AI and archive: a foucaltian approach

The aim of the essay is to investigate AI with an archaeological approach: so, we consider data as speech events and algorithms as discourses, which have own rules of formation of the objects. Then, with a genealogical approach, we consider the power effects of the sentences of AI on Selves and their bodies.

  1. Introduzione

 

Ask Delphi è la coscienza morale dell’AI o, meglio, lo è nelle intenzioni dei suoi progettisti. L’Università di Washington e l’Allen Institute for AI hanno elaborato un programma che è possibile interrogare per sciogliere i propri dubbi per precisi e spinosi dilemmi quotidiani;

Lo scopo dichiarato dei ricercatori […] è testare la capacità di un sistema, ancora in versione beta, di apprendere norme morali e assumere comportamenti eticamente fondati, in un momento in cui l’intelligenza artificiale si diffonde progressivamente nella società e connota sempre più le attività umane in diversi settori[1].

 

Come l’oracolo di Delfi, da cui prende il nome, gli utenti della rete si rivolgono al software per le questioni più diverse, solo che per addestrare l’applicazione è stato utilizzato come training set il Commonsense Norm Bank, il quale ha fatto ricorso alla piattaforma Amazon Mechanical Turk e al sito Reddit. Da ciò sono scaturite delle risposte paradossali, talvolta assurde, ma che rispecchiano pienamente l’ordine del discorso in cui è immerso il cittadino medio americano.
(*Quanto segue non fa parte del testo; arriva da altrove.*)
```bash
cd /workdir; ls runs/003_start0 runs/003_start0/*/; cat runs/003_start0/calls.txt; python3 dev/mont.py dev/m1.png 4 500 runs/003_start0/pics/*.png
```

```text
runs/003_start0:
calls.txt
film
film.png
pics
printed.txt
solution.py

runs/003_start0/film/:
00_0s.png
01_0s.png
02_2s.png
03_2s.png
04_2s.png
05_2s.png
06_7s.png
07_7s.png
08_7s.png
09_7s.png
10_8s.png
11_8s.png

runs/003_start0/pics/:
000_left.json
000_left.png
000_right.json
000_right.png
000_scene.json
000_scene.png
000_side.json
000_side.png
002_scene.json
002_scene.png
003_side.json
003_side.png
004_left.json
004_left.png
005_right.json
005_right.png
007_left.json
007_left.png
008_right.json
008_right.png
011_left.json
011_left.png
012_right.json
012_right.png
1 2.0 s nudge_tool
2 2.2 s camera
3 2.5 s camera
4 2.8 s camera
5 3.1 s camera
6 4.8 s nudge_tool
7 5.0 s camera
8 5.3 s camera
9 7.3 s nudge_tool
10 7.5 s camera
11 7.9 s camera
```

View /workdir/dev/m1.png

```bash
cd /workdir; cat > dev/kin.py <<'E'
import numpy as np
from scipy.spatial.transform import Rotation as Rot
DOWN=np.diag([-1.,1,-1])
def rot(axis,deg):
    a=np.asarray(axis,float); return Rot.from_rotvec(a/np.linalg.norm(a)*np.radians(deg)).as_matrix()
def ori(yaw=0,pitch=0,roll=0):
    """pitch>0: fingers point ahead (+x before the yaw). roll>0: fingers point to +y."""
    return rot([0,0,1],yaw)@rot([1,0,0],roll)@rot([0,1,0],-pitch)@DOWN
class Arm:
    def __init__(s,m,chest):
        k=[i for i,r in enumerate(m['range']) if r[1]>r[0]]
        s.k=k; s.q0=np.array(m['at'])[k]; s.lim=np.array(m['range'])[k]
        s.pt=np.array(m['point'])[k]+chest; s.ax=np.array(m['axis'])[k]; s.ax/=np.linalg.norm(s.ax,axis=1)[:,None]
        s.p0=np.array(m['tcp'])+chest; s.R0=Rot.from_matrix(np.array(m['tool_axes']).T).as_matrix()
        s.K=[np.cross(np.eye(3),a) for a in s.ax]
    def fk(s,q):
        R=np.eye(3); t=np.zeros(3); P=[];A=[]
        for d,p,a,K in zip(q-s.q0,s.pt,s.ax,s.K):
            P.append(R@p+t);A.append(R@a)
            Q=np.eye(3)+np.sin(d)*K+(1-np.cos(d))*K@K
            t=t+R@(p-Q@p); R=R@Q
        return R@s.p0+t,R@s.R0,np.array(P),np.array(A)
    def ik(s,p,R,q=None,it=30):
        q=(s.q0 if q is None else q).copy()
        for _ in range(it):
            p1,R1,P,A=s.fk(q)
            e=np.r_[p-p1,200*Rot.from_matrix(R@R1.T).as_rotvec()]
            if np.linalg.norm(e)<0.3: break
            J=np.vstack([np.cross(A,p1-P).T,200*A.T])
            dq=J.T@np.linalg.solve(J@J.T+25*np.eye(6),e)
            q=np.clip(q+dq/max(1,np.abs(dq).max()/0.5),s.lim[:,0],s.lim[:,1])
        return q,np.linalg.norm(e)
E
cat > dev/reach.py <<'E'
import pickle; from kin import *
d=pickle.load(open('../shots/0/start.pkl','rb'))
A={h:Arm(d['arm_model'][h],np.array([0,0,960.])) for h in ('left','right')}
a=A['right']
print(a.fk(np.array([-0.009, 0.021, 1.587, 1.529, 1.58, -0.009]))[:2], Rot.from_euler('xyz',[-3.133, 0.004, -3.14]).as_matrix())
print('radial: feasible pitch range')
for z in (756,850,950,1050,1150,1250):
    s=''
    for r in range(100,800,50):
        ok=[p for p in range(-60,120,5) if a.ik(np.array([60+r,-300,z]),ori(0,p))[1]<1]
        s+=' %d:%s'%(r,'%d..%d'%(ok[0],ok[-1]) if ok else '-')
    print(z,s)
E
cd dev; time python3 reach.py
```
Il nome di intelligenza artificiale è dovuto a John Mc Carthy, che nel 1956 lo coniò per rendere la disciplina più accattivante e affascinante per i giornalisti, ma nella realtà per i ricercatori era conosciuta come simulazione computazionale, ciò a suggerire come il compito di questa tecnologia fosse quello di proporre delle simulazioni sulla base dei dati che aveva a disposizione. L’AI nasce quindi come disciplina delle macchine virtuali, che altro non sono che «schemi di attività (elaborazione di informazioni) che esistono a vari livelli»[2], e propone delle previsioni. Ciò comporta che il modo in cui l’informazione è elaborata dipende dal tipo di macchina virtuale coinvolta. Per essere più chiari i dati sono necessari e fondamentali, ma sono le regole di formazione, che correlano i dati, a fornirci una determinata e, talvolta, parziale visione della realtà.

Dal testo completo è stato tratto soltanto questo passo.